Decreased dipeptidyl peptidase-IV activity and glucagon-like peptide-1(7-36)amide degradation in type 2 diabetic subjects

Dipeptidyl peptidase (DPP-IV) rapidly metabolizes hormones such as glucagon-like peptide-1(7-36)amide. This study evaluated circulating DPP-IV activity in type 2 diabetic patients in relation to GLP-1 degradation and metabolic control. Blood samples were collected from type 2 diabetic patients in three main categories: good glycaemic control (HbA(1c) <7%, upper limit of non-diabetic range), moderate glycaemic control (HbA(1c) 7-9%) and poor glycaemic control (HbA(1c) >9%). Age- and sex-matched non-diabetic subjects were used as controls. Circulating DPP-IV activity of healthy control subjects was 22.5+/-0.7 nmol/ml/min (n=70). In the combined groups of type 2 diabetic subjects, circulating DPP-IV activity was significantly decreased at 18.1+/-0.7 nmol/ml/min (p<0.001, n=54).
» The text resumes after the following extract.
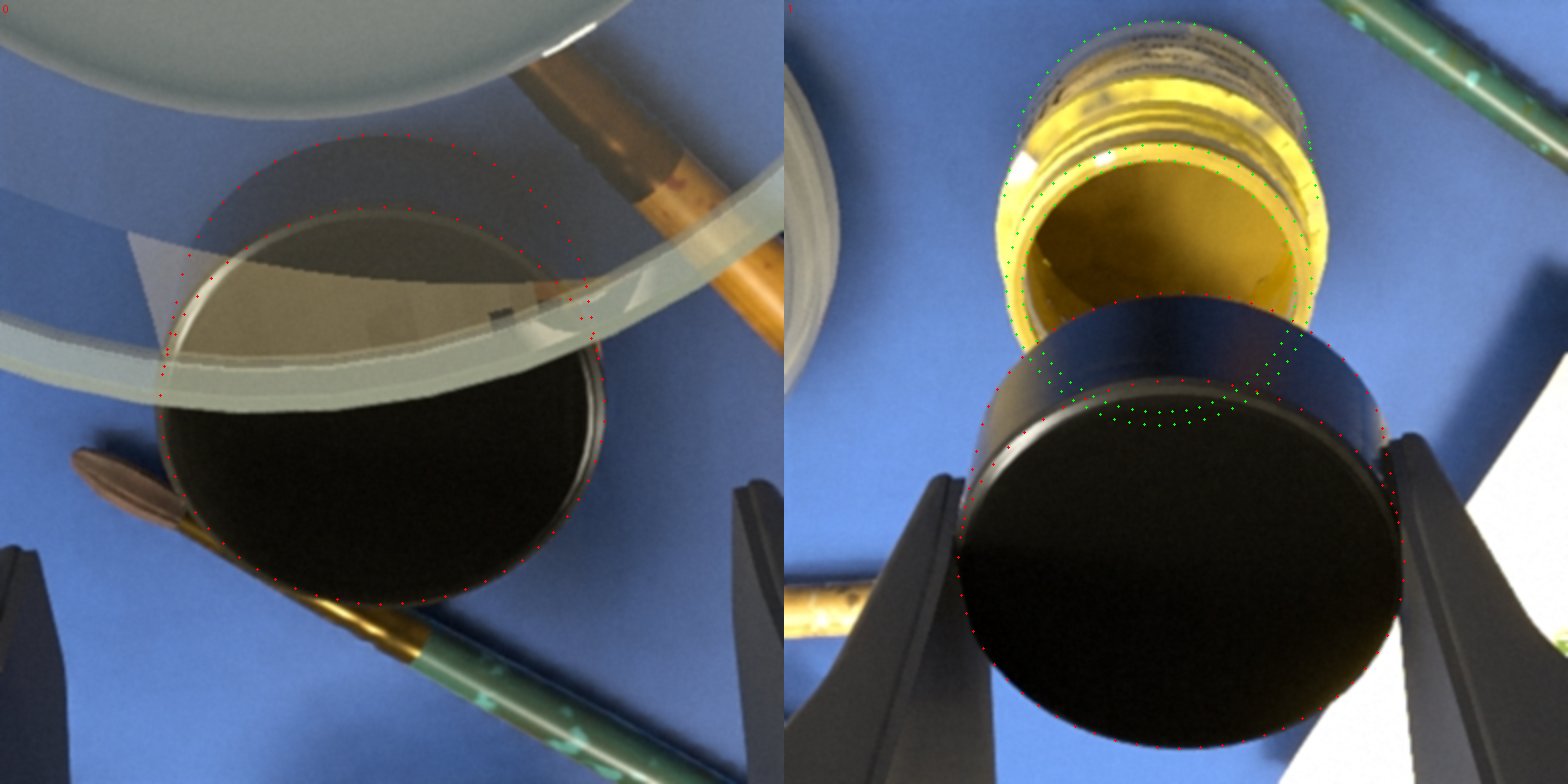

DPP-IV activity was negatively correlated with both glucose (p<0.01) and HbA(1c) (p<0.01) in this population. Furthermore, DPP-IV activity was reduced 1.2-fold (p<0.01, n=25), 1.3-fold (p<0.001, n=19) and 1.3-fold (p<0.05, n=10) in good, moderate and poorly controlled diabetic groups, 18.7+/-1.0, 17.4+/-1.4 and 18.0+/-1.5 nmol/ml/min, respectively. Degradation of GLP-1 by in vitro incubation with pooled plasma samples from healthy and type 2 diabetic subjects revealed decreased degradation to the inactive metabolite, GLP-1(9-36), in the diabetic group. These data indicate decreased DPP-IV activity and GLP-1 degradation in type 2 diabetes. DPP-IV enzyme activity appears to be depressed in response to poor glycaemic control.